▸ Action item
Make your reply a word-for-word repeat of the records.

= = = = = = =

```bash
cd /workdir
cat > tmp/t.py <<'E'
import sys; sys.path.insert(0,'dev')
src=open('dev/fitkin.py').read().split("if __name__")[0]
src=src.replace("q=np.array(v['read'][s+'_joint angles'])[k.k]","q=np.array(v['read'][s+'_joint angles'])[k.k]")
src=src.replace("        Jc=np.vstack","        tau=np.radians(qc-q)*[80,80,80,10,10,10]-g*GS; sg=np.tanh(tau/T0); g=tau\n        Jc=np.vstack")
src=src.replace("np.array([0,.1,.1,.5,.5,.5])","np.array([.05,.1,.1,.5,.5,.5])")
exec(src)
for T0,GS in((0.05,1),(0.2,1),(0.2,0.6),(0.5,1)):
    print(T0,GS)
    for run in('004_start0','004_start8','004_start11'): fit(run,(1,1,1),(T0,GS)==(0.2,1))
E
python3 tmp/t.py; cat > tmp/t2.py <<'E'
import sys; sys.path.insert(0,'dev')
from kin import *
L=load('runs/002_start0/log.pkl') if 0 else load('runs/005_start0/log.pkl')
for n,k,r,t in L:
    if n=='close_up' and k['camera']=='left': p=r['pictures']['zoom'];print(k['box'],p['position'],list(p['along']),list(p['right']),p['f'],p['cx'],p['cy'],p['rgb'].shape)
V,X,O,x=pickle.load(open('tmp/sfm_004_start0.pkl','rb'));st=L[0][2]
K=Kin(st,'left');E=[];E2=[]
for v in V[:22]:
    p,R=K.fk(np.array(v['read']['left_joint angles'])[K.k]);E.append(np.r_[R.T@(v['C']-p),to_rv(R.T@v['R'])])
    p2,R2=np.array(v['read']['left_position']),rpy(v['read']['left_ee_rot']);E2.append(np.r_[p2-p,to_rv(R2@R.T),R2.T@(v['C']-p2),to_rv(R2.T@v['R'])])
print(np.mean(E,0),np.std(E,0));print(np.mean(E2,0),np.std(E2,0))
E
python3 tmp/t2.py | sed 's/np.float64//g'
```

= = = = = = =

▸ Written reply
```bash
cd /workdir
cat > tmp/t.py <<'E'
import sys; sys.path.insert(0,'dev')
src=open('dev/fitkin.py').read().split("if __name__")[0]
src=src.replace("q=np.array(v['read'][s+'_joint angles'])[k.k]","q=np.array(v['read'][s+'_joint angles'])[k.k]")
src=src.replace("        Jc=np.vstack","        tau=np.radians(qc-q)*[80,80,80,10,10,10]-g*GS; sg=np.tanh(tau/T0); g=tau\n        Jc=np.vstack")
src=src.replace("np.array([0,.1,.1,.5,.5,.5])","np.array([.05,.1,.1,.5,.5,.5])")
exec(src)
for T0,GS in((0.05,1),(0.2,1),(0.2,0.6),(0.5,1)):
    print(T0,GS)
    for run in('004_start0','004_start8','004_start11'): fit(run,(1,1,1),(T0,GS)==(0.2,1))
E
python3 tmp/t.py; cat > tmp/t2.py <<'E'
import sys; sys.path.insert(0,'dev')
from kin import *
L=load('runs/002_start0/log.pkl') if 0 else load('runs/005_start0/log.pkl')
for n,k,r,t in L:
    if n=='close_up' and k['camera']=='left': p=r['pictures']['zoom'];print(k['box'],p['position'],list(p['along']),list(p['right']),p['f'],p['cx'],p['cy'],p['rgb'].shape)
V,X,O,x=pickle.load(open('tmp/sfm_004_start0.pkl','rb'));st=L[0][2]
K=Kin(st,'left');E=[];E2=[]
for v in V[:22]:
    p,R=K.fk(np.array(v['read']['left_joint angles'])[K.k]);E.append(np.r_[R.T@(v['C']-p),to_rv(R.T@v['R'])])
    p2,R2=np.array(v['read']['left_position']),rpy(v['read']['left_ee_rot']);E2.append(np.r_[p2-p,to_rv(R2@R.T),R2.T@(v['C']-p2),to_rv(R2.T@v['R'])])
print(np.mean(E,0),np.std(E,0));print(np.mean(E2,0),np.std(E2,0))
E
python3 tmp/t2.py | sed 's/np.float64//g'
```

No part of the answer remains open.